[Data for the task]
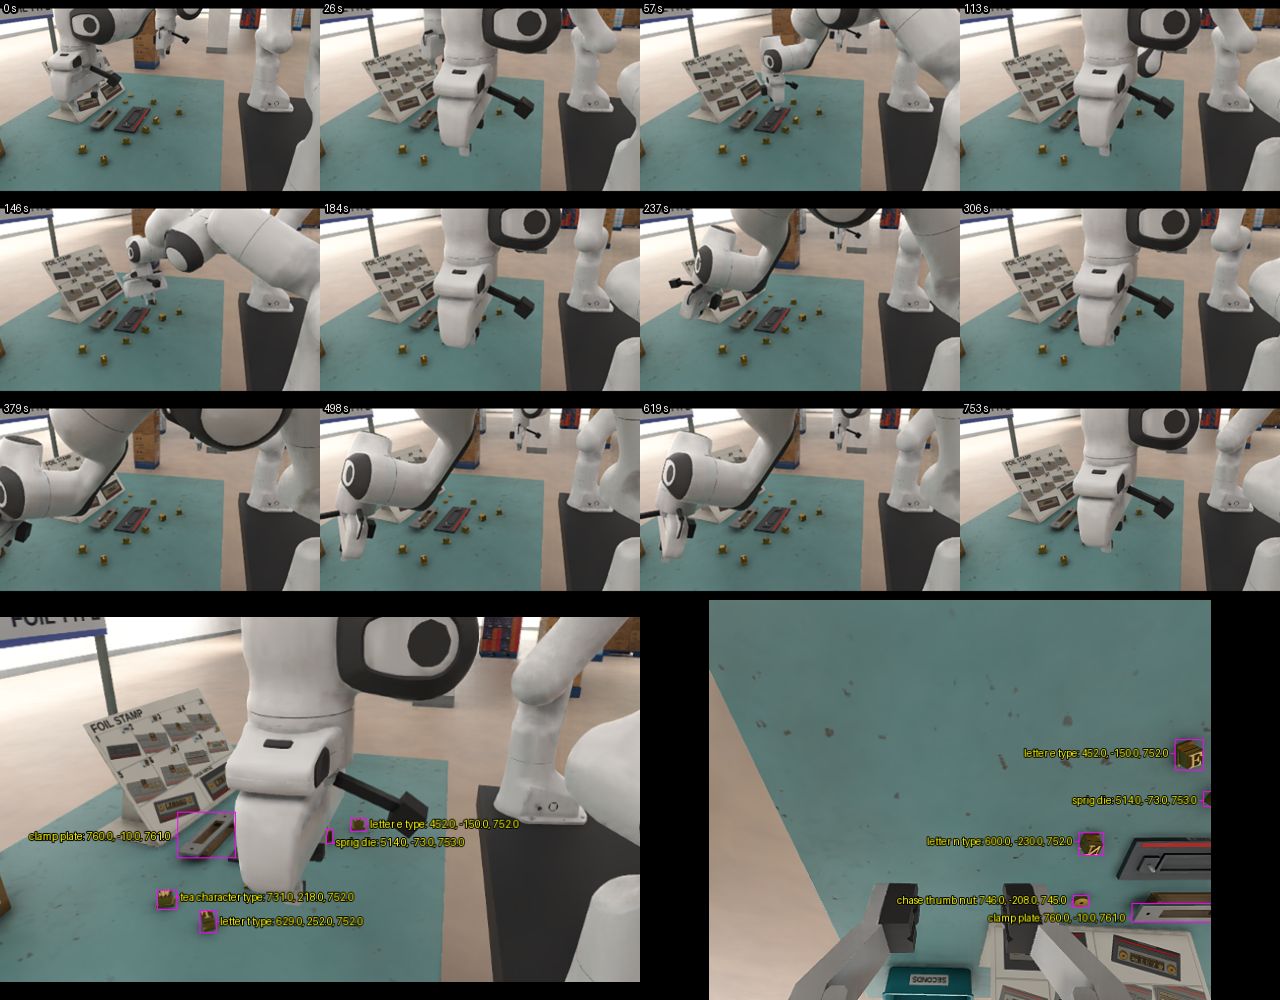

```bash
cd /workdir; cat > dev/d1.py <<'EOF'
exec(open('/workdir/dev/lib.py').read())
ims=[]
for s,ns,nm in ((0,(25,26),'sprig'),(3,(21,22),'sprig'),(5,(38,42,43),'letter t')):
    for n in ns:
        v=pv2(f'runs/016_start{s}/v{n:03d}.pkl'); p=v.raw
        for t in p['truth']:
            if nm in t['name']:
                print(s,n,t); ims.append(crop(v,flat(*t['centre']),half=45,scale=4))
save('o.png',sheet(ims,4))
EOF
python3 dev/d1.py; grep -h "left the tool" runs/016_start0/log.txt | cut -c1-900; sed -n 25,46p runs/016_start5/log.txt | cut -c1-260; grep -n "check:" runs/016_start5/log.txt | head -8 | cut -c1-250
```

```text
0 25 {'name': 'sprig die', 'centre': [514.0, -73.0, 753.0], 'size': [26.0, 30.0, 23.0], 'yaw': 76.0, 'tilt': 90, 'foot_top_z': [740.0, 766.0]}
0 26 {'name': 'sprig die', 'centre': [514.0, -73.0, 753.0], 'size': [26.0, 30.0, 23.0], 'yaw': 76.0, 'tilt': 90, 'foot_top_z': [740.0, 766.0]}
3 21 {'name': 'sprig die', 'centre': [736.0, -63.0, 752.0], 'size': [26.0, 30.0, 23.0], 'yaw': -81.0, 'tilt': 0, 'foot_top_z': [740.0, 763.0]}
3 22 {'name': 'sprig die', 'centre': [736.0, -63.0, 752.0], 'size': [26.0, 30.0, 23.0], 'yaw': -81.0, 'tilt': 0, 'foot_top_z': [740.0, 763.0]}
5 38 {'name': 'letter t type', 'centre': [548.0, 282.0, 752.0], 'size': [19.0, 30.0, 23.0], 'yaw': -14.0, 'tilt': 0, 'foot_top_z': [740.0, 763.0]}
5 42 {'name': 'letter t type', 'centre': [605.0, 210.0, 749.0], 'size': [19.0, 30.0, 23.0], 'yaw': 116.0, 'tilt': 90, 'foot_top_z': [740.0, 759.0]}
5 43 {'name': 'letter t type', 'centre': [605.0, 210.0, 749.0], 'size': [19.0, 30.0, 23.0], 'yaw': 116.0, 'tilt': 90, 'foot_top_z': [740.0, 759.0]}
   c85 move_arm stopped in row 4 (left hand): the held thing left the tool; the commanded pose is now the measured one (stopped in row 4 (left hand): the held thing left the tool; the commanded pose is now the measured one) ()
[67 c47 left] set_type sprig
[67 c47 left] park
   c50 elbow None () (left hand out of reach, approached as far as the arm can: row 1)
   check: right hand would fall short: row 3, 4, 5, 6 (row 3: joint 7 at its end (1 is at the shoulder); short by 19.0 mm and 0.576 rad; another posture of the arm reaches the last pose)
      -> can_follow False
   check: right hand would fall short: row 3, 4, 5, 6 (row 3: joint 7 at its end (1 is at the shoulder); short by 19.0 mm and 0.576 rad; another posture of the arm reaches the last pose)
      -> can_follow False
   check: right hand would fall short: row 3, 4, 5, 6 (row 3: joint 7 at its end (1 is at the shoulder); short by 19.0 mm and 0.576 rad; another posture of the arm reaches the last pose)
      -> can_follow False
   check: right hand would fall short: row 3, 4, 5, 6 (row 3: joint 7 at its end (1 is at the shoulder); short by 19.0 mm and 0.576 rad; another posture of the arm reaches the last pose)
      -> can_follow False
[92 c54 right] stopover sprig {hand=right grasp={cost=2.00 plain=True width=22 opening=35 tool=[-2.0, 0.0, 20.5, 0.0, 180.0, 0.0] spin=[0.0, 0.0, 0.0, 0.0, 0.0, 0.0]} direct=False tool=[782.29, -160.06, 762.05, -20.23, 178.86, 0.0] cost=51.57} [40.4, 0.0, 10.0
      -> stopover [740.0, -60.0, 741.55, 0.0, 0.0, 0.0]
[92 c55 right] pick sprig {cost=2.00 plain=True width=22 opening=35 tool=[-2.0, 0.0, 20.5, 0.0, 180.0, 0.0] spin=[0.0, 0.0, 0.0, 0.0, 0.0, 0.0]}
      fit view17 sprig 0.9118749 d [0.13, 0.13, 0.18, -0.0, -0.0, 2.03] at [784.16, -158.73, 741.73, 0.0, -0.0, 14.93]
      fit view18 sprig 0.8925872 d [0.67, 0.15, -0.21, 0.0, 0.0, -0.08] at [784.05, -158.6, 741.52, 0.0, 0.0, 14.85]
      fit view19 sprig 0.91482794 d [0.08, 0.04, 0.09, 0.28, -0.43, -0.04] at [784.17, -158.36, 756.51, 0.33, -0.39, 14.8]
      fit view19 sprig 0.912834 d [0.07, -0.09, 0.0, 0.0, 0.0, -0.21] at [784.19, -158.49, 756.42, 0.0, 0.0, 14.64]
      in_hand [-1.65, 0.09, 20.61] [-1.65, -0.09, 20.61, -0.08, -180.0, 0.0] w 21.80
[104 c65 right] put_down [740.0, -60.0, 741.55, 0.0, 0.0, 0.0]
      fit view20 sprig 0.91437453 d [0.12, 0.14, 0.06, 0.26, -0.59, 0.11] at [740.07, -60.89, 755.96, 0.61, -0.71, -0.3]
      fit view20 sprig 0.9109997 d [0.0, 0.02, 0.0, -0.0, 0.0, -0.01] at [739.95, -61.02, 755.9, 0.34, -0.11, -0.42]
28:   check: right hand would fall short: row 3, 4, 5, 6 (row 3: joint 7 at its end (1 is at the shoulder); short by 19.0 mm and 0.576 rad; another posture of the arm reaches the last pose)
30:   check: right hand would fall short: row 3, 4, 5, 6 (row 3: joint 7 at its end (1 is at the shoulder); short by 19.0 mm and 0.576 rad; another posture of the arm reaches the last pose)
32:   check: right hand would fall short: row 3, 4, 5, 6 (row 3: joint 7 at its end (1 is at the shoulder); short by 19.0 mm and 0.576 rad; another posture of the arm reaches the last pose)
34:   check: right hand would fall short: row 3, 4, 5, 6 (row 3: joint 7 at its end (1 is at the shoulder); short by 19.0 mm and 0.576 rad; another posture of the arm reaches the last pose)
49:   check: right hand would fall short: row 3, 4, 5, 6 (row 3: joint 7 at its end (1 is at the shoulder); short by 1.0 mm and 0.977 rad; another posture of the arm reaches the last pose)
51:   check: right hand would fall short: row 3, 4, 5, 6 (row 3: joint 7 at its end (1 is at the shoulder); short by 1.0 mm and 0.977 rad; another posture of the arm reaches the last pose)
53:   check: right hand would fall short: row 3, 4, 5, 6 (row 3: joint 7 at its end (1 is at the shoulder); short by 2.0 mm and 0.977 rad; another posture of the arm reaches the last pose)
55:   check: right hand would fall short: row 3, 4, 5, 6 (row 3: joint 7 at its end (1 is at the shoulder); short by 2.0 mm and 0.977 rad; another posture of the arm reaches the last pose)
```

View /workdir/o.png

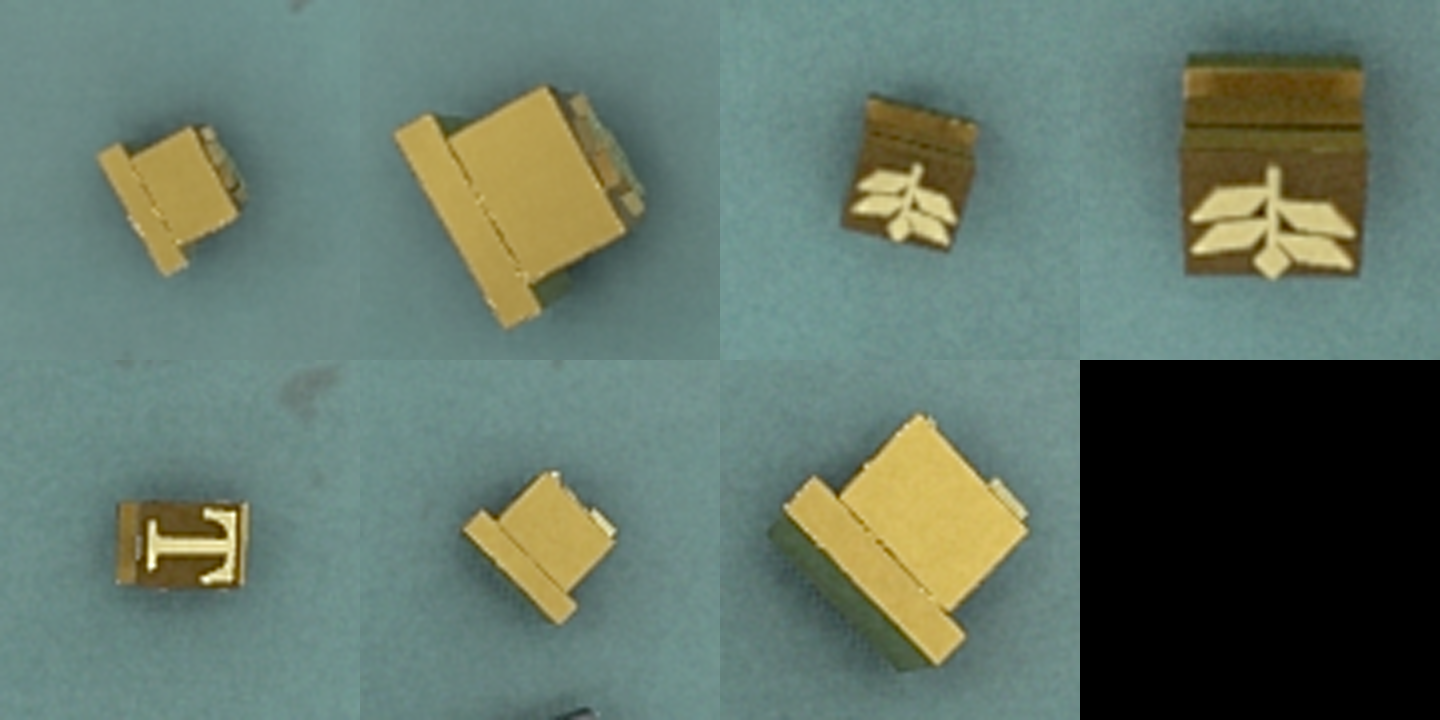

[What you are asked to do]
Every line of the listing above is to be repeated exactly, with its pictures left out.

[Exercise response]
```bash
cd /workdir; cat > dev/d1.py <<'EOF'
exec(open('/workdir/dev/lib.py').read())
ims=[]
for s,ns,nm in ((0,(25,26),'sprig'),(3,(21,22),'sprig'),(5,(38,42,43),'letter t')):
    for n in ns:
        v=pv2(f'runs/016_start{s}/v{n:03d}.pkl'); p=v.raw
        for t in p['truth']:
            if nm in t['name']:
                print(s,n,t); ims.append(crop(v,flat(*t['centre']),half=45,scale=4))
save('o.png',sheet(ims,4))
EOF
python3 dev/d1.py; grep -h "left the tool" runs/016_start0/log.txt | cut -c1-900; sed -n 25,46p runs/016_start5/log.txt | cut -c1-260; grep -n "check:" runs/016_start5/log.txt | head -8 | cut -c1-250
```

```text
0 25 {'name': 'sprig die', 'centre': [514.0, -73.0, 753.0], 'size': [26.0, 30.0, 23.0], 'yaw': 76.0, 'tilt': 90, 'foot_top_z': [740.0, 766.0]}
0 26 {'name': 'sprig die', 'centre': [514.0, -73.0, 753.0], 'size': [26.0, 30.0, 23.0], 'yaw': 76.0, 'tilt': 90, 'foot_top_z': [740.0, 766.0]}
3 21 {'name': 'sprig die', 'centre': [736.0, -63.0, 752.0], 'size': [26.0, 30.0, 23.0], 'yaw': -81.0, 'tilt': 0, 'foot_top_z': [740.0, 763.0]}
3 22 {'name': 'sprig die', 'centre': [736.0, -63.0, 752.0], 'size': [26.0, 30.0, 23.0], 'yaw': -81.0, 'tilt': 0, 'foot_top_z': [740.0, 763.0]}
5 38 {'name': 'letter t type', 'centre': [548.0, 282.0, 752.0], 'size': [19.0, 30.0, 23.0], 'yaw': -14.0, 'tilt': 0, 'foot_top_z': [740.0, 763.0]}
5 42 {'name': 'letter t type', 'centre': [605.0, 210.0, 749.0], 'size': [19.0, 30.0, 23.0], 'yaw': 116.0, 'tilt': 90, 'foot_top_z': [740.0, 759.0]}
5 43 {'name': 'letter t type', 'centre': [605.0, 210.0, 749.0], 'size': [19.0, 30.0, 23.0], 'yaw': 116.0, 'tilt': 90, 'foot_top_z': [740.0, 759.0]}
   c85 move_arm stopped in row 4 (left hand): the held thing left the tool; the commanded pose is now the measured one (stopped in row 4 (left hand): the held thing left the tool; the commanded pose is now the measured one) ()
[67 c47 left] set_type sprig
[67 c47 left] park
   c50 elbow None () (left hand out of reach, approached as far as the arm can: row 1)
   check: right hand would fall short: row 3, 4, 5, 6 (row 3: joint 7 at its end (1 is at the shoulder); short by 19.0 mm and 0.576 rad; another posture of the arm reaches the last pose)
      -> can_follow False
   check: right hand would fall short: row 3, 4, 5, 6 (row 3: joint 7 at its end (1 is at the shoulder); short by 19.0 mm and 0.576 rad; another posture of the arm reaches the last pose)
      -> can_follow False
   check: right hand would fall short: row 3, 4, 5, 6 (row 3: joint 7 at its end (1 is at the shoulder); short by 19.0 mm and 0.576 rad; another posture of the arm reaches the last pose)
      -> can_follow False
   check: right hand would fall short: row 3, 4, 5, 6 (row 3: joint 7 at its end (1 is at the shoulder); short by 19.0 mm and 0.576 rad; another posture of the arm reaches the last pose)
      -> can_follow False
[92 c54 right] stopover sprig {hand=right grasp={cost=2.00 plain=True width=22 opening=35 tool=[-2.0, 0.0, 20.5, 0.0, 180.0, 0.0] spin=[0.0, 0.0, 0.0, 0.0, 0.0, 0.0]} direct=False tool=[782.29, -160.06, 762.05, -20.23, 178.86, 0.0] cost=51.57} [40.4, 0.0, 10.0
      -> stopover [740.0, -60.0, 741.55, 0.0, 0.0, 0.0]
[92 c55 right] pick sprig {cost=2.00 plain=True width=22 opening=35 tool=[-2.0, 0.0, 20.5, 0.0, 180.0, 0.0] spin=[0.0, 0.0, 0.0, 0.0, 0.0, 0.0]}
      fit view17 sprig 0.9118749 d [0.13, 0.13, 0.18, -0.0, -0.0, 2.03] at [784.16, -158.73, 741.73, 0.0, -0.0, 14.93]
      fit view18 sprig 0.8925872 d [0.67, 0.15, -0.21, 0.0, 0.0, -0.08] at [784.05, -158.6, 741.52, 0.0, 0.0, 14.85]
      fit view19 sprig 0.91482794 d [0.08, 0.04, 0.09, 0.28, -0.43, -0.04] at [784.17, -158.36, 756.51, 0.33, -0.39, 14.8]
      fit view19 sprig 0.912834 d [0.07, -0.09, 0.0, 0.0, 0.0, -0.21] at [784.19, -158.49, 756.42, 0.0, 0.0, 14.64]
      in_hand [-1.65, 0.09, 20.61] [-1.65, -0.09, 20.61, -0.08, -180.0, 0.0] w 21.80
[104 c65 right] put_down [740.0, -60.0, 741.55, 0.0, 0.0, 0.0]
      fit view20 sprig 0.91437453 d [0.12, 0.14, 0.06, 0.26, -0.59, 0.11] at [740.07, -60.89, 755.96, 0.61, -0.71, -0.3]
      fit view20 sprig 0.9109997 d [0.0, 0.02, 0.0, -0.0, 0.0, -0.01] at [739.95, -61.02, 755.9, 0.34, -0.11, -0.42]
28:   check: right hand would fall short: row 3, 4, 5, 6 (row 3: joint 7 at its end (1 is at the shoulder); short by 19.0 mm and 0.576 rad; another posture of the arm reaches the last pose)
30:   check: right hand would fall short: row 3, 4, 5, 6 (row 3: joint 7 at its end (1 is at the shoulder); short by 19.0 mm and 0.576 rad; another posture of the arm reaches the last pose)
32:   check: right hand would fall short: row 3, 4, 5, 6 (row 3: joint 7 at its end (1 is at the shoulder); short by 19.0 mm and 0.576 rad; another posture of the arm reaches the last pose)
34:   check: right hand would fall short: row 3, 4, 5, 6 (row 3: joint 7 at its end (1 is at the shoulder); short by 19.0 mm and 0.576 rad; another posture of the arm reaches the last pose)
49:   check: right hand would fall short: row 3, 4, 5, 6 (row 3: joint 7 at its end (1 is at the shoulder); short by 1.0 mm and 0.977 rad; another posture of the arm reaches the last pose)
51:   check: right hand would fall short: row 3, 4, 5, 6 (row 3: joint 7 at its end (1 is at the shoulder); short by 1.0 mm and 0.977 rad; another posture of the arm reaches the last pose)
53:   check: right hand would fall short: row 3, 4, 5, 6 (row 3: joint 7 at its end (1 is at the shoulder); short by 2.0 mm and 0.977 rad; another posture of the arm reaches the last pose)
55:   check: right hand would fall short: row 3, 4, 5, 6 (row 3: joint 7 at its end (1 is at the shoulder); short by 2.0 mm and 0.977 rad; another posture of the arm reaches the last pose)
```

View /workdir/o.png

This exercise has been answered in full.